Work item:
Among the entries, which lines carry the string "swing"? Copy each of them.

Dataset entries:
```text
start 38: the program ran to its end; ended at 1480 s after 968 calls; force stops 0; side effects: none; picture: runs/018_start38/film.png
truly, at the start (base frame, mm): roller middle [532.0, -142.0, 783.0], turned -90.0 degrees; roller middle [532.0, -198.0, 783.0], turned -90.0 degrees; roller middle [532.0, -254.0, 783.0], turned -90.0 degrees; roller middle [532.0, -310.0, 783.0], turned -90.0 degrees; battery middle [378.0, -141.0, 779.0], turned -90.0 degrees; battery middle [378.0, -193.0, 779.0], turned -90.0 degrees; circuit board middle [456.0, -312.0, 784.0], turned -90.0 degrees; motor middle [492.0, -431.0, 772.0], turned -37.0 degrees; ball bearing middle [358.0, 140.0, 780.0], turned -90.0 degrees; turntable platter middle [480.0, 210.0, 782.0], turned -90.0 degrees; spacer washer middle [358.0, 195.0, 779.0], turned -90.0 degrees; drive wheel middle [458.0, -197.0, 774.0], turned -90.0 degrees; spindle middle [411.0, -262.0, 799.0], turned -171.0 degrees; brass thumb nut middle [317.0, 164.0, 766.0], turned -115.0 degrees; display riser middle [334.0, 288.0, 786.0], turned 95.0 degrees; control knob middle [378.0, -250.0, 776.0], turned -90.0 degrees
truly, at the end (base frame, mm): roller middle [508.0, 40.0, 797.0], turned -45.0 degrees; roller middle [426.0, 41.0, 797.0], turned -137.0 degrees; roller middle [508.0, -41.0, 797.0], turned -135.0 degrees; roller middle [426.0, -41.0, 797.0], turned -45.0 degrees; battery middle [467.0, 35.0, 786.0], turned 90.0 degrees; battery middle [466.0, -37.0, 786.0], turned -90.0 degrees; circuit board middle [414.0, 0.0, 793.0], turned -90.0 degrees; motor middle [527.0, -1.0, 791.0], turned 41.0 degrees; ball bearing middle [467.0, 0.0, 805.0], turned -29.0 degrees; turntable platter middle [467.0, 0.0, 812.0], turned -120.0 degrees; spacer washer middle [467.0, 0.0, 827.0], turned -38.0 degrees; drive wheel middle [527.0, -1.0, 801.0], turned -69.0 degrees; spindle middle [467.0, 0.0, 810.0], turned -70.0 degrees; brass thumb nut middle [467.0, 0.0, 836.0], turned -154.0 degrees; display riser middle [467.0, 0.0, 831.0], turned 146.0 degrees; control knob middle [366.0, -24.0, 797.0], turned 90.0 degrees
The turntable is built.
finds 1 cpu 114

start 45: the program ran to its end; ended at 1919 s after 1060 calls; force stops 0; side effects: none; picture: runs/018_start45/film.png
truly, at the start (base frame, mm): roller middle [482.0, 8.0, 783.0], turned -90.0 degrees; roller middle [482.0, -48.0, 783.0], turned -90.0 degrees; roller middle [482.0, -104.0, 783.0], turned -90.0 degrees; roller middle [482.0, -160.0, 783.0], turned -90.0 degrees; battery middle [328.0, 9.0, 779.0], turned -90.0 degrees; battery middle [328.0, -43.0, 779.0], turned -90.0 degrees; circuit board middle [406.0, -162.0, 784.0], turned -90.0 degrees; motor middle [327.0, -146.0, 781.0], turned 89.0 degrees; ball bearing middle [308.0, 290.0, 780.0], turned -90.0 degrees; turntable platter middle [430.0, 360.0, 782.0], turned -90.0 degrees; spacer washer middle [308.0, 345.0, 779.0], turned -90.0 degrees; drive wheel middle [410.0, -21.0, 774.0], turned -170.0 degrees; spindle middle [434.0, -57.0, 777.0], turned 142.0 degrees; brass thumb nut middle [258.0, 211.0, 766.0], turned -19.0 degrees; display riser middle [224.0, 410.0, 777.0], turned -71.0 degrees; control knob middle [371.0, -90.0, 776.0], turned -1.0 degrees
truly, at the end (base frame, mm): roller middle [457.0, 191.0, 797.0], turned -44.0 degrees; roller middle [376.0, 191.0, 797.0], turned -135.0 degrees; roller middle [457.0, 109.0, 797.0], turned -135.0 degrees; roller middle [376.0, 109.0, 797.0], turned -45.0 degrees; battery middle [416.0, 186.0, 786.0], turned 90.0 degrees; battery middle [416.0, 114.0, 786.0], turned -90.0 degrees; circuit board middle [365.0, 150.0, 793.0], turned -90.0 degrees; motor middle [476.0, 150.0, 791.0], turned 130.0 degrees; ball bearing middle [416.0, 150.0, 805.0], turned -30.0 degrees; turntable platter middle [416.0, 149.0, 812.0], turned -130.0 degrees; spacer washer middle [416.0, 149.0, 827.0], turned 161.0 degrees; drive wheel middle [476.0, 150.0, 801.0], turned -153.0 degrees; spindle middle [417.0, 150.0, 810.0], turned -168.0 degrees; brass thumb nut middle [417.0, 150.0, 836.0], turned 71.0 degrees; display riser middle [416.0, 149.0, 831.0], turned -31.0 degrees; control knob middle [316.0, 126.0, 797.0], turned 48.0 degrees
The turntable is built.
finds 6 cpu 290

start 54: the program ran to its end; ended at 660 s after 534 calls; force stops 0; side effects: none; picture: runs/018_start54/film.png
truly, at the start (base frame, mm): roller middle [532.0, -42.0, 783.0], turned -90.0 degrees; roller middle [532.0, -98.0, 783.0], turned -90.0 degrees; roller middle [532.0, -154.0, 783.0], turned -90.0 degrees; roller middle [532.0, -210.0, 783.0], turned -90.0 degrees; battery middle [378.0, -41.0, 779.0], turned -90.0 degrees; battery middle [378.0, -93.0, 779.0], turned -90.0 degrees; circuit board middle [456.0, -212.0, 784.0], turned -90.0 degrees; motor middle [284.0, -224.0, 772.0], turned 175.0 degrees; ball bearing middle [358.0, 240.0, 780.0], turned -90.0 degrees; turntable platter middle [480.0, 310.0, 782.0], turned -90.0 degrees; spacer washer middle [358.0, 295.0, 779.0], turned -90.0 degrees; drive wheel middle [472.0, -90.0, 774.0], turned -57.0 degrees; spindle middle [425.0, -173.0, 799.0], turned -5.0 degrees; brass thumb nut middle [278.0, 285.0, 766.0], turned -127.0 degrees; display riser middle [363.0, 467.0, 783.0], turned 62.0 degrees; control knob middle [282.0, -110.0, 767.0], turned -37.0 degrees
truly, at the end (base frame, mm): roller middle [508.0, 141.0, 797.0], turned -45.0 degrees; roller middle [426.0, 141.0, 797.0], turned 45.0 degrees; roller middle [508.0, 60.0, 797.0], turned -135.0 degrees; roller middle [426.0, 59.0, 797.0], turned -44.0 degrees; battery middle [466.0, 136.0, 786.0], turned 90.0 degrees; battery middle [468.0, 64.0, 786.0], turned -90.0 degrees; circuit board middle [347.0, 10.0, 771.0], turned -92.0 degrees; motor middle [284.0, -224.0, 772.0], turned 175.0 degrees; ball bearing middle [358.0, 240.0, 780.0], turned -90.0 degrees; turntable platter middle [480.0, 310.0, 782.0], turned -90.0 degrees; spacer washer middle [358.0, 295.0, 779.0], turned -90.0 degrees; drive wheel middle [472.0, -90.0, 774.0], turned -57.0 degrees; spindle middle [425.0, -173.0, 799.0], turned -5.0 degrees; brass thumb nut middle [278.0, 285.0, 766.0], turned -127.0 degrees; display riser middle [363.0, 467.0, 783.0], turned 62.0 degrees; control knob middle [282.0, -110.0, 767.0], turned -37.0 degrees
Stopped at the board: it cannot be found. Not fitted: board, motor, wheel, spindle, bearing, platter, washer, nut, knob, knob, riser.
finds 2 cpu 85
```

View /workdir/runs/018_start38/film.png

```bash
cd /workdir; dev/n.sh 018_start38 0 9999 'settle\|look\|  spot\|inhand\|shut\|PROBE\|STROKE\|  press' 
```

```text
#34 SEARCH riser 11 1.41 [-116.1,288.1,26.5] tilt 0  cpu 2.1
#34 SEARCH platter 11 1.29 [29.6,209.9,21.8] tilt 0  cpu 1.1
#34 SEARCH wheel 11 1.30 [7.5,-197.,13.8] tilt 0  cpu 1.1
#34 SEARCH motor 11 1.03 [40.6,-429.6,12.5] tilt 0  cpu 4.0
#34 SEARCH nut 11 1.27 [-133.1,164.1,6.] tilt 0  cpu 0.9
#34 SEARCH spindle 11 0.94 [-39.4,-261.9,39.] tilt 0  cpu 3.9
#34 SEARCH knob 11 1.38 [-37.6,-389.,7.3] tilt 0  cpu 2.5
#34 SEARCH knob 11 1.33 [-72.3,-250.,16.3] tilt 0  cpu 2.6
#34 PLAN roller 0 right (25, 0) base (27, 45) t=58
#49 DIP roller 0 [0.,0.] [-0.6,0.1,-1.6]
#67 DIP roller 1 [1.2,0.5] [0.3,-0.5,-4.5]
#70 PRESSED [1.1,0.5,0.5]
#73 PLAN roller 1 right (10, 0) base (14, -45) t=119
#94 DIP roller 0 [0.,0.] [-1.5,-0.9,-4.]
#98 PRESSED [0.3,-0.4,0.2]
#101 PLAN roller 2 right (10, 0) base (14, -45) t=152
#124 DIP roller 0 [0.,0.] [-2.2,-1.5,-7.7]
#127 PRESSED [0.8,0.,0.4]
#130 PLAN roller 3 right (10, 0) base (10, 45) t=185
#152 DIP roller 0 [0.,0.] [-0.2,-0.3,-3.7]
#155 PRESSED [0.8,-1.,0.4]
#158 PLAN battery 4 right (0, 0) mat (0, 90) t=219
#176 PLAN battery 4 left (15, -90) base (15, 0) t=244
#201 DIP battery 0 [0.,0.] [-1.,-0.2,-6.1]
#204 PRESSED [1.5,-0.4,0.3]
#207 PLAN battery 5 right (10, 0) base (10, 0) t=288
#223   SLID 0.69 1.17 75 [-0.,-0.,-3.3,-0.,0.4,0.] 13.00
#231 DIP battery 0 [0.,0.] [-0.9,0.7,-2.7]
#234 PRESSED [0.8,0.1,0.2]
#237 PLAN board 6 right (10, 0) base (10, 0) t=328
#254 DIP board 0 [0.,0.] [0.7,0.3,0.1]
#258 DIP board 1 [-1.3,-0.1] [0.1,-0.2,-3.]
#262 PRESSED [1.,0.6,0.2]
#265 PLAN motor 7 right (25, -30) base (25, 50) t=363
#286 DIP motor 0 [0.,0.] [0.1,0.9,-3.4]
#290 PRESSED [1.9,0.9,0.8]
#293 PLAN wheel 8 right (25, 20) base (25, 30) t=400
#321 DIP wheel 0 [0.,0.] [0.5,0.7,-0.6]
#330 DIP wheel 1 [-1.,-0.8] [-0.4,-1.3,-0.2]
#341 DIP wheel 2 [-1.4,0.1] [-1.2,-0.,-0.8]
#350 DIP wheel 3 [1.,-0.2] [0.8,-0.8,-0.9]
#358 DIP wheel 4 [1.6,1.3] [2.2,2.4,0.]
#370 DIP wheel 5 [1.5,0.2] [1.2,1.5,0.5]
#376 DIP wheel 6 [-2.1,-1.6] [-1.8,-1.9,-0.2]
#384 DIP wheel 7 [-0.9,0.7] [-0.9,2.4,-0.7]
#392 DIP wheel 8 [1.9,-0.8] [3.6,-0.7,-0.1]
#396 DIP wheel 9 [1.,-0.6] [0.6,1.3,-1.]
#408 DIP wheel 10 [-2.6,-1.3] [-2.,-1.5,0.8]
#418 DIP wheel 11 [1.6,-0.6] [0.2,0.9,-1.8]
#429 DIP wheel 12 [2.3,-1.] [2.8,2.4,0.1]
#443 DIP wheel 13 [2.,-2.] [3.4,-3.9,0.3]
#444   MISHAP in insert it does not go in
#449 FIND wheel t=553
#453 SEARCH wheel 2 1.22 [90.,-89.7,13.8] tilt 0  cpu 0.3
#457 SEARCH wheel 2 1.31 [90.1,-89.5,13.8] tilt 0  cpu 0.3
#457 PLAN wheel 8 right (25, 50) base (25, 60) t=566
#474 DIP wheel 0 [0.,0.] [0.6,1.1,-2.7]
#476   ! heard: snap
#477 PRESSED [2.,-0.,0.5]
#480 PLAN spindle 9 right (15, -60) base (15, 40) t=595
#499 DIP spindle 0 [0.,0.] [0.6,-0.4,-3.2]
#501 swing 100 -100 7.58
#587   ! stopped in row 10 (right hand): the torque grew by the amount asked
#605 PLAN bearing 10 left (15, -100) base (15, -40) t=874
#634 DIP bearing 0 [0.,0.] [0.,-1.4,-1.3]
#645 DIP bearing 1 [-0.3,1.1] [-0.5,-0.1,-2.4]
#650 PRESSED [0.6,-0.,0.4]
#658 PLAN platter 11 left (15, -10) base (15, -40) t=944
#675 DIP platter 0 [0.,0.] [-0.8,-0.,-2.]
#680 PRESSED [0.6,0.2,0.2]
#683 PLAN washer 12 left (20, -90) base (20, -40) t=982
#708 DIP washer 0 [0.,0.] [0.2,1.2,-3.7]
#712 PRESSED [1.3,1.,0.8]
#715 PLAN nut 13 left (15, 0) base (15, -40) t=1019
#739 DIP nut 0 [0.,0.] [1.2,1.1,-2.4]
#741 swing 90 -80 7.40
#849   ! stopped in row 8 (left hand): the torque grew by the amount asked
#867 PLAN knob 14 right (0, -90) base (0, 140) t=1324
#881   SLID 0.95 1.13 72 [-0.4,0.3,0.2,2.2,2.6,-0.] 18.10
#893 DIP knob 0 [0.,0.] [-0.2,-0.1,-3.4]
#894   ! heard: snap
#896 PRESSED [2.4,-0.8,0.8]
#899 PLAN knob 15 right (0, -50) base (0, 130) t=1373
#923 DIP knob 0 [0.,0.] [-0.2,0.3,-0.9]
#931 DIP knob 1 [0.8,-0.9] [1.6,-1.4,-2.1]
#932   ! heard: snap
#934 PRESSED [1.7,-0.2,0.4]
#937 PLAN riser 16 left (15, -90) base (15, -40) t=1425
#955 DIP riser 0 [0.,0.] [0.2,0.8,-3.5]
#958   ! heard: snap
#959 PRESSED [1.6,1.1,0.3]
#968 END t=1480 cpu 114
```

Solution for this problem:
#501 swing 100 -100 7.58
#741 swing 90 -80 7.40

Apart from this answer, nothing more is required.